On Mon, 2009-10-12 at 09:19 -0700, Joel M Snyder wrote:
> You may remember last year's "the Internet is falling and only Dan 
> Kaminsky can explain it" flap around DNS.  Well, a lot of the
> discussion around this bug/problem/issue ignored the truth that a good
> firewall prevented the attack directly, by knowing enough 'deep packet
> smarts' around the DNS protocol that the attack scenario was
> effectively blocked (hey, that's why we have a session table in the
> first place!).

The "Kaminsky attack" only makes sense towards recursive resolvers, and
I think most posters here are thinking about authoritative Internet
facing nameservers. Who runs a recursive nameserver open towards the
Internet now adays?

Even so: The nameservers make outbound requests and for those it sort of
does make sense to have stateful inspection. Except AFAIK the Kaminsky
attack works with spoofed answers, i.e. spoofing both source IP and
ports and query ID. How would a firewall (including DPI) catch this? By
randomizing source ports or query IDs like TCP sequence number
randomization? I'm not sure I agree that's a good idea. By denying all
but one answers? Perfect way to DoS yourself.

> Similarly, a well-configured firewall would have per-IP rate limits in
> it, which would have been a second line of defense.

Um... wouldn't that just make a DoS attempt even easier for an attacker?

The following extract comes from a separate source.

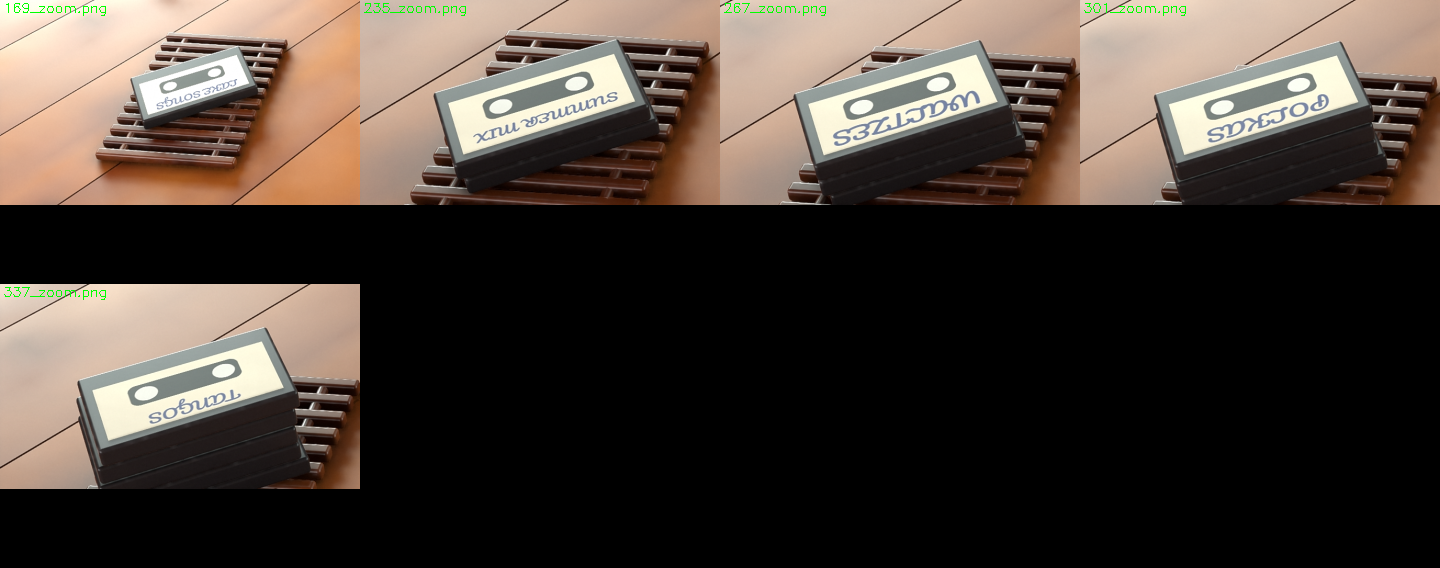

> Now, if you put in a piece-o-crap firewall that is misconfigured, too 
> slow, doesn't have a big enough session table, and doesn't do anything
> more than your average reflexive access control list, then you're
> right on: rip that junk out and go bareback.
> 
> But if you do it right, there is value to be provided by a firewall.

As always, costs are important. Why should I spend $$$ for a large
enough firewall that doesn't give me any extra value?